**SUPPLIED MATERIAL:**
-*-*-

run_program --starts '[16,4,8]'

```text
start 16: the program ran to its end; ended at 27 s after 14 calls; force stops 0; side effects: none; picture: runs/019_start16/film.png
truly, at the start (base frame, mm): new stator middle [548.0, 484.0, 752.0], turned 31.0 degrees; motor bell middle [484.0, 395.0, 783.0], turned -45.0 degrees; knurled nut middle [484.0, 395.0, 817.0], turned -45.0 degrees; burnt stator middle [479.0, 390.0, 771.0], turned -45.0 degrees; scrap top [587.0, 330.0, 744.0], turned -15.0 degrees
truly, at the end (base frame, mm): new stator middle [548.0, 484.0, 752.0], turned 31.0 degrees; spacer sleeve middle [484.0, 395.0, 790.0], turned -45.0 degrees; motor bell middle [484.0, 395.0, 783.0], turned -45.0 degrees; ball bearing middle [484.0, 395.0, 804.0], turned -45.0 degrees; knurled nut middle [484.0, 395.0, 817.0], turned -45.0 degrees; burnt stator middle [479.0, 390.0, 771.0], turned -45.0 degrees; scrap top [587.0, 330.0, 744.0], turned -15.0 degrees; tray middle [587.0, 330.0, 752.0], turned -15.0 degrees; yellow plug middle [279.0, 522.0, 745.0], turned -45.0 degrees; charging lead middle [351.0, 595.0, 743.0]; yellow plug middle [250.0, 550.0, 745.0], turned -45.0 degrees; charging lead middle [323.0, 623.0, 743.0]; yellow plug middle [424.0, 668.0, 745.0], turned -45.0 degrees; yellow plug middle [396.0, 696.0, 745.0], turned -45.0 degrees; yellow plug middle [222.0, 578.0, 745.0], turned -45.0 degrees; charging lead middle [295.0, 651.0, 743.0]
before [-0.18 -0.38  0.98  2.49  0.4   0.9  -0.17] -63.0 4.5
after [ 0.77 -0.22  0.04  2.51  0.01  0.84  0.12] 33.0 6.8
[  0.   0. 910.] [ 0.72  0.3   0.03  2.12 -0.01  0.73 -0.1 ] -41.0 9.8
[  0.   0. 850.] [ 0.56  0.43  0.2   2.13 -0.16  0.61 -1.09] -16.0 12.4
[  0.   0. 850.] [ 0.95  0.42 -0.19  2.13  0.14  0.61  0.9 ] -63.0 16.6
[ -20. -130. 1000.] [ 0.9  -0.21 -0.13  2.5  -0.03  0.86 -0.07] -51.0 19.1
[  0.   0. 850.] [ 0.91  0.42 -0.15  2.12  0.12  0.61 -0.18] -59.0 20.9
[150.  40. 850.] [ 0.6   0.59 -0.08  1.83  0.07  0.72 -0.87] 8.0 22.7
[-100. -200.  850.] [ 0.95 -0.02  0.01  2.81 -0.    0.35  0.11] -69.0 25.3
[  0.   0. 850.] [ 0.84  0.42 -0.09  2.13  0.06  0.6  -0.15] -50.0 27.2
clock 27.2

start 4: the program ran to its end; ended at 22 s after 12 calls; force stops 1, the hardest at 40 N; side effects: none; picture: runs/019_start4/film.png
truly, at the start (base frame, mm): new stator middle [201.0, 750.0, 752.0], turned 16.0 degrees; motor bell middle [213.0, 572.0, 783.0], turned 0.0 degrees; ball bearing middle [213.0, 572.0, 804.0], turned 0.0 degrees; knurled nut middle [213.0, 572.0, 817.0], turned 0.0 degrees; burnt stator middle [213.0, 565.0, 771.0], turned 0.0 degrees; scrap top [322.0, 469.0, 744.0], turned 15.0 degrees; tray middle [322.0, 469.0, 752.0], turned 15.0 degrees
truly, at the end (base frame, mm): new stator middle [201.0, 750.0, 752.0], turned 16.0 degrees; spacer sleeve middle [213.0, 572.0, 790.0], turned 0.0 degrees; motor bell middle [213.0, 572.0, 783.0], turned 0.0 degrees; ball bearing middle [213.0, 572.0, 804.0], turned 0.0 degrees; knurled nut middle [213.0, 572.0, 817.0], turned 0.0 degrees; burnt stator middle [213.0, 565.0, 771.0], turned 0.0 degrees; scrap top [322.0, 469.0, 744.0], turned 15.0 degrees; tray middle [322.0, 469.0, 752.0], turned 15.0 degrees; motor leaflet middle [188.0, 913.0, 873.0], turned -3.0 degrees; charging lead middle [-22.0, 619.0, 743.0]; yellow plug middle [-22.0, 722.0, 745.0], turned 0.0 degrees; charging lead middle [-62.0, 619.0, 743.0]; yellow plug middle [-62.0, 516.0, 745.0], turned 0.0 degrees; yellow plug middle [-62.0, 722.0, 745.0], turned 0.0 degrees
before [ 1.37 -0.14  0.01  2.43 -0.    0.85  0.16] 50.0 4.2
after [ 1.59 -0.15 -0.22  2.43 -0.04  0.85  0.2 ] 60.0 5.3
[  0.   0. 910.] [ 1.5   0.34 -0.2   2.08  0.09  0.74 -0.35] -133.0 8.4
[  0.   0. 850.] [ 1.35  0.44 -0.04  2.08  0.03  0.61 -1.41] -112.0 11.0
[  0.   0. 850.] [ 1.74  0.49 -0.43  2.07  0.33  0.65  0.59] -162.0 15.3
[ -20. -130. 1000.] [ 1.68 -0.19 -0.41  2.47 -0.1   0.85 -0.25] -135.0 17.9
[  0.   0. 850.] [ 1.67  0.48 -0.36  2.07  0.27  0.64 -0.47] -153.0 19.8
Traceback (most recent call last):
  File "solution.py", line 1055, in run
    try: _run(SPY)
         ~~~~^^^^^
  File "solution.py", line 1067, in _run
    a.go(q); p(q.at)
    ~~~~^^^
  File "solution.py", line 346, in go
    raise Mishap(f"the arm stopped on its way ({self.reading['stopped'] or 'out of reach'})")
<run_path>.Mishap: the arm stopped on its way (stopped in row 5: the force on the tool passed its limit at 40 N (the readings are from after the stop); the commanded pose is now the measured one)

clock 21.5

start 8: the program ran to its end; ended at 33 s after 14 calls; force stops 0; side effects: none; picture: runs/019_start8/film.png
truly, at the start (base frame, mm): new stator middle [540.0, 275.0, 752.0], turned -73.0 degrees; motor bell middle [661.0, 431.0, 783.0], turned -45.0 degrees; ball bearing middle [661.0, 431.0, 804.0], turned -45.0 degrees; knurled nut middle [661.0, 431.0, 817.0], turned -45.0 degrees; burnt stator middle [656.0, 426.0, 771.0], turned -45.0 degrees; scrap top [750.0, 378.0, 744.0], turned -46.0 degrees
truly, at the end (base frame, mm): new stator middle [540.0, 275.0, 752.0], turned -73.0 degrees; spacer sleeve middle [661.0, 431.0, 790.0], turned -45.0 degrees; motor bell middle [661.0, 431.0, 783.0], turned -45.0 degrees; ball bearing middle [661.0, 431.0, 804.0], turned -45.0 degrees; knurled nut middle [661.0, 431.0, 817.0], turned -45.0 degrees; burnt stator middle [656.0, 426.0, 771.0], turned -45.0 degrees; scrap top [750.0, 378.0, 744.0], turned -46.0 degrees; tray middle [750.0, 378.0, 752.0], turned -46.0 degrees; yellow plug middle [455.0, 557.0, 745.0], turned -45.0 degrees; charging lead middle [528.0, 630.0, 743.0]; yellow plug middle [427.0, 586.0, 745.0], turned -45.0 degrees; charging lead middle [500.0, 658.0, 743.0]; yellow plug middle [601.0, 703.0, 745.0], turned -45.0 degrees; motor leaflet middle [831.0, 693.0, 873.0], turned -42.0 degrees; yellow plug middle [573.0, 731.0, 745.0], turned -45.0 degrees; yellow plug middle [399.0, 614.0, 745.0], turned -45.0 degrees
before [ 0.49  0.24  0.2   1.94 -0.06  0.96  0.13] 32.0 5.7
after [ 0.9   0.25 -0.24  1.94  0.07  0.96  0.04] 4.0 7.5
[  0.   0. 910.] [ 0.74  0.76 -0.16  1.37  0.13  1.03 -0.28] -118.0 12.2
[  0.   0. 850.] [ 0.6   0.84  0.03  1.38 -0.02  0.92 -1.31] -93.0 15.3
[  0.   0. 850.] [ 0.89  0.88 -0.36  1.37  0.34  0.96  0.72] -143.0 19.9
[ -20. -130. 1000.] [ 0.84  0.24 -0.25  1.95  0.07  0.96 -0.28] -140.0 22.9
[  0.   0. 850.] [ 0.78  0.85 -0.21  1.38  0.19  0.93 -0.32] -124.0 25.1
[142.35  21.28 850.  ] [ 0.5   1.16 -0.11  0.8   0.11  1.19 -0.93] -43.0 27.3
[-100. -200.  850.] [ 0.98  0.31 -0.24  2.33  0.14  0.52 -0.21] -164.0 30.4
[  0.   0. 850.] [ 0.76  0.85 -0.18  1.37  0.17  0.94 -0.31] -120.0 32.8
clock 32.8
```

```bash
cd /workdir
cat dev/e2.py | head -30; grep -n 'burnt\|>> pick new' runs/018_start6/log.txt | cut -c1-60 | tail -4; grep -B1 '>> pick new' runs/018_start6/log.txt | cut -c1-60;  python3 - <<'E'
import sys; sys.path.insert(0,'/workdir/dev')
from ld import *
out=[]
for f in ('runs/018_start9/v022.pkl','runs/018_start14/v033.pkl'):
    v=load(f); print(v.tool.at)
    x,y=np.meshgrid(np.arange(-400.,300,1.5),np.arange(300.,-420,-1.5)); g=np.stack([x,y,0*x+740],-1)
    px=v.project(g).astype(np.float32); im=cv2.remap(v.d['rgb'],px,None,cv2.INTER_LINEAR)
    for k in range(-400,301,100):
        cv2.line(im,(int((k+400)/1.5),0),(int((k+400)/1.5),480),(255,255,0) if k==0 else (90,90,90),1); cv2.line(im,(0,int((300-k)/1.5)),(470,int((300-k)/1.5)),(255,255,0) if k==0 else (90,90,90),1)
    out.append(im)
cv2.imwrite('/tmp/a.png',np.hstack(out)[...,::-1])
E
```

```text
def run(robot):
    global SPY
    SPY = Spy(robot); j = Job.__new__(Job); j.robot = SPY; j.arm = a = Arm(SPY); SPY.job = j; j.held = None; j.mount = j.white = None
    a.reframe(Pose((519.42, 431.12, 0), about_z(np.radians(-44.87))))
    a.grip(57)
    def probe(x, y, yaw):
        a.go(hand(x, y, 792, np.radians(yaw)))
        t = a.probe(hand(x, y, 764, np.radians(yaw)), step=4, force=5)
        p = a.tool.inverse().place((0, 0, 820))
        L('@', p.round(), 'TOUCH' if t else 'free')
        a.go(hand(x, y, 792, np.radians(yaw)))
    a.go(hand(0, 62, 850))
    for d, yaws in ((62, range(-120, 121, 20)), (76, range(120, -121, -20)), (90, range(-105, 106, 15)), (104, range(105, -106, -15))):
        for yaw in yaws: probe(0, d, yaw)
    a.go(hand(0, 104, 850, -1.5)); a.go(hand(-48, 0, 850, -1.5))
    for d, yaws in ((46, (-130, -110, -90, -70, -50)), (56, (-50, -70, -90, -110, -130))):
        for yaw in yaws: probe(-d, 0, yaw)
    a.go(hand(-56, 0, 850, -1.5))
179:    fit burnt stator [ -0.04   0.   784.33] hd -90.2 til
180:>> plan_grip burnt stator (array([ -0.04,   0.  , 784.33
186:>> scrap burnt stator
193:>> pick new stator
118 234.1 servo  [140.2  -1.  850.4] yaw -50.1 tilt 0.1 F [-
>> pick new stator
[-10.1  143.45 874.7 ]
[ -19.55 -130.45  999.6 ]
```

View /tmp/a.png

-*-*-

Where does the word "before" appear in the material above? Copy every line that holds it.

before [-0.18 -0.38  0.98  2.49  0.4   0.9  -0.17] -63.0 4.5
before [ 1.37 -0.14  0.01  2.43 -0.    0.85  0.16] 50.0 4.2
before [ 0.49  0.24  0.2   1.94 -0.06  0.96  0.13] 32.0 5.7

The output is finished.